抑えていたものから龍が解放された一瞬だけの
本当の姿に 私は燃える。

抱えていたものから解放された二人は
素直になって求め合うまま 愛し合う。


「愛してる。こんなに愛してんのに……
こんなに愛してんのに…。」

龍は何度も自分を責めるように叫んでいる。

「わかってるよ。全部わかってるから…。」

そんな龍の頭を抱きしめて 髪の毛をグシャグシャにする。


「姫・・・・ごめんな。ごめんな。」

「辛くないよ だって龍は私のことこんなに愛してくれてる。
それだけでも一人じゃないもの。」

「今 ここで死ねたら・・・
一緒に死ねたら・・・・・。
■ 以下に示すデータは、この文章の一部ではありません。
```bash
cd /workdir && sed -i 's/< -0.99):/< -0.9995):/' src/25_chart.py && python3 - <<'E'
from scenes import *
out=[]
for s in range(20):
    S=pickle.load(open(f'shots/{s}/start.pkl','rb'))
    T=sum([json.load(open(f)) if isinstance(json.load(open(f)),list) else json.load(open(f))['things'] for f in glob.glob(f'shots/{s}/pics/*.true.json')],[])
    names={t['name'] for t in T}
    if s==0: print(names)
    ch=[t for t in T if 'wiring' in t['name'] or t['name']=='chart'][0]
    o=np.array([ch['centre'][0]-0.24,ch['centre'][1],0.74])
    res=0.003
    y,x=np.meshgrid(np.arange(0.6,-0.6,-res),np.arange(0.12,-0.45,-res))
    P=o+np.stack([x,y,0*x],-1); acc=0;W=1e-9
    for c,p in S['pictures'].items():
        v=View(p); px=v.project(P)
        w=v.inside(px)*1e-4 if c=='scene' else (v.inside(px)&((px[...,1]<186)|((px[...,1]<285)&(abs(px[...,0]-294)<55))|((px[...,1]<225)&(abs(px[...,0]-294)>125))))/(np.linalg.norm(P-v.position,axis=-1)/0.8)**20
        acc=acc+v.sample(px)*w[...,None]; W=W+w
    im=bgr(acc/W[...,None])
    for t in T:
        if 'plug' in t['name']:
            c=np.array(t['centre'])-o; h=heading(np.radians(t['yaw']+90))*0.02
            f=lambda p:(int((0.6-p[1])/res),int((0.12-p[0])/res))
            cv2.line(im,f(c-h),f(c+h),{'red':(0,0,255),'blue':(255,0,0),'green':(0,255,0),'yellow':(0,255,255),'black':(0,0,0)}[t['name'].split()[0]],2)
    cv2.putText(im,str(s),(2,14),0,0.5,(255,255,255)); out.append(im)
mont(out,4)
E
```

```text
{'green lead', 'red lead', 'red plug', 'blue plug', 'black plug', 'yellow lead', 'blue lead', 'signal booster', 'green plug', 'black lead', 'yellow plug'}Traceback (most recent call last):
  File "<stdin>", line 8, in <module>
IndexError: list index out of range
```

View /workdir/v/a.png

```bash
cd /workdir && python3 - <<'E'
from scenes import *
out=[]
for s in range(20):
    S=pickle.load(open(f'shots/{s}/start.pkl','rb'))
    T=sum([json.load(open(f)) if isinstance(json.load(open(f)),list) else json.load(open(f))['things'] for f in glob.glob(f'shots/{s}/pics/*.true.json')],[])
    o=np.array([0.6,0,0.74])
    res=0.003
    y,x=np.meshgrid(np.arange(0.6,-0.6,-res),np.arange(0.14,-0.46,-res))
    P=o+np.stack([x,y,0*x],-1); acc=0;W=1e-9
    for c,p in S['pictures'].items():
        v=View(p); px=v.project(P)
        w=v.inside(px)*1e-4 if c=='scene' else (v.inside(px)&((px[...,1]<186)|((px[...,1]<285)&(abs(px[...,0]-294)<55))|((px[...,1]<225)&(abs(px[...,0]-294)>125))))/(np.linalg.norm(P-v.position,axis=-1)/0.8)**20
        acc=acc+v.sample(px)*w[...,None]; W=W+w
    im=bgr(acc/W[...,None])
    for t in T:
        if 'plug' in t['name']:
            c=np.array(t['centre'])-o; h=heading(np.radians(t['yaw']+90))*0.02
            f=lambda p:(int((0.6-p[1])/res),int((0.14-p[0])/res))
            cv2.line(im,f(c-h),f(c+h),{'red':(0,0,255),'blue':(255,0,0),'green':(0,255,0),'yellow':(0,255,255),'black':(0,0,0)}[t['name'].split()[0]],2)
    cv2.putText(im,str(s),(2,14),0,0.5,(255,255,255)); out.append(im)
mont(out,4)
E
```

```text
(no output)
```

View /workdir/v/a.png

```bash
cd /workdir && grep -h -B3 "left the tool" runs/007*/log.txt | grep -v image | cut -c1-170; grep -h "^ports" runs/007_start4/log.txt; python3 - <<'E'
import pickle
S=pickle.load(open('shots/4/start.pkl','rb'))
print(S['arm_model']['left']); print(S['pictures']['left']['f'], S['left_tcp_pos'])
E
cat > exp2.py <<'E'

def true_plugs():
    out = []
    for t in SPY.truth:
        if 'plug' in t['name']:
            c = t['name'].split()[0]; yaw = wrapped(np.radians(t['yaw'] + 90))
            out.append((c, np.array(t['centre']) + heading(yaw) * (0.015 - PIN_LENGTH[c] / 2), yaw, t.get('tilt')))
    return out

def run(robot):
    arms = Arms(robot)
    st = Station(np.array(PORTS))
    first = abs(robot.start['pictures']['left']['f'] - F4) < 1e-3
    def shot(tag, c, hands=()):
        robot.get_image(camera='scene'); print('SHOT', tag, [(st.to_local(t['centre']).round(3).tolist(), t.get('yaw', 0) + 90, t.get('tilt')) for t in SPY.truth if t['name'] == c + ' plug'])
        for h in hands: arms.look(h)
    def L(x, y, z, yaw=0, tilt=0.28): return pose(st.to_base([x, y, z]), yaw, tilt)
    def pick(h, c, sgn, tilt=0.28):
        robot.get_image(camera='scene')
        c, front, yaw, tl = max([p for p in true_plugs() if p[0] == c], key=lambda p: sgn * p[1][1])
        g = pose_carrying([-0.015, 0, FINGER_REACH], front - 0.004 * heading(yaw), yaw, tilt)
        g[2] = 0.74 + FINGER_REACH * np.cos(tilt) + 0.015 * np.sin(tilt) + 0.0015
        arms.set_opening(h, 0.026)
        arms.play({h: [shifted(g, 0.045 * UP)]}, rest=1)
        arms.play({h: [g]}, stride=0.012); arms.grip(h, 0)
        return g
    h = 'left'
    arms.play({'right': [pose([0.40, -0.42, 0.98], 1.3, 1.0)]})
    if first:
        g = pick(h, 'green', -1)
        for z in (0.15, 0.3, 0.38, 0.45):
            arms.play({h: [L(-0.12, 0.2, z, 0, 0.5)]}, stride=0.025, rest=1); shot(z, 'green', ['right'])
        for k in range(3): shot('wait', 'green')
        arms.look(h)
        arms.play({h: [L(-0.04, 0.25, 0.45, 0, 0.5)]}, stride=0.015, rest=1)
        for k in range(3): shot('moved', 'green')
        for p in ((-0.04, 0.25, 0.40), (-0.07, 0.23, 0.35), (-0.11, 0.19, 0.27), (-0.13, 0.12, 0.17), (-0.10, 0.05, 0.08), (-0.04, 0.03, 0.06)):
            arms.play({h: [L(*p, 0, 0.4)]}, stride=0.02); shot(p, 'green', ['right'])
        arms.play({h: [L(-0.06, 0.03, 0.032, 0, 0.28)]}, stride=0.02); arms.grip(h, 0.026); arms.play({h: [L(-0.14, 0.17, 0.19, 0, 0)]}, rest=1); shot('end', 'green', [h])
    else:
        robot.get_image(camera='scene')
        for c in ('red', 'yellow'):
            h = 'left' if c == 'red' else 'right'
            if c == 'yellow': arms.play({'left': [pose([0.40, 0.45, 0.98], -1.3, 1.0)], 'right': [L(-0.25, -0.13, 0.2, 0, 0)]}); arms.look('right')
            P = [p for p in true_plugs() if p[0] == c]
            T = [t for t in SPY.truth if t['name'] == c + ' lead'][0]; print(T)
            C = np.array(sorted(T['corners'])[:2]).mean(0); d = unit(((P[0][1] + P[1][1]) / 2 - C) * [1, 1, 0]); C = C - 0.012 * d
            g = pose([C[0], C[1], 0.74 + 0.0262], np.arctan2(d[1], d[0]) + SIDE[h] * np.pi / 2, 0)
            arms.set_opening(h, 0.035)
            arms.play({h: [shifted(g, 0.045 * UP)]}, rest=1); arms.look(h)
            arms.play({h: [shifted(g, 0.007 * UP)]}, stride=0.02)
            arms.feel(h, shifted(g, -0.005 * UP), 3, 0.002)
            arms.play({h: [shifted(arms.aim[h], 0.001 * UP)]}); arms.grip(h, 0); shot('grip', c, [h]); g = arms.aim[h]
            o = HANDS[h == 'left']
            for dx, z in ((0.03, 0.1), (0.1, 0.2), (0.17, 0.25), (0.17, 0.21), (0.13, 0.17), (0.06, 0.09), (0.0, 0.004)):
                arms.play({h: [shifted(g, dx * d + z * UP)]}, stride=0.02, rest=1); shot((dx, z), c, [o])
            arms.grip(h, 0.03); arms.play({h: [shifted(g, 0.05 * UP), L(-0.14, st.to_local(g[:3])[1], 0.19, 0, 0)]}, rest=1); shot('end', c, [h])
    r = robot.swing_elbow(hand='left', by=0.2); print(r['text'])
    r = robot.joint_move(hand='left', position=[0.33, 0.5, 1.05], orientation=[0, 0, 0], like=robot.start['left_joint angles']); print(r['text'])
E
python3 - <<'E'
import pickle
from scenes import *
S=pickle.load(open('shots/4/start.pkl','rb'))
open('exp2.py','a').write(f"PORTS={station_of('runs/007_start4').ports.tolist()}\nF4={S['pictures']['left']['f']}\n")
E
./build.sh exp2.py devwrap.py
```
」

私を愛撫する龍のスピードが加速していく・・・・。


このまま一つになって時が止まればいい・・・・。


龍が出発する時も こうやって愛し合った。
でもあの時は

もしかしたら・・・・そんなかすかな希望が
どこかにあったけど 今日は


最後の愛の儀式なんだ・・・・・。


ここを出る時 私たちは交わうことのない
人生を歩き始めなけれないけない。

そのスタートが今 この時

今だけは 輝いていたい・・・・・。
龍だけの私でいたい・・・・。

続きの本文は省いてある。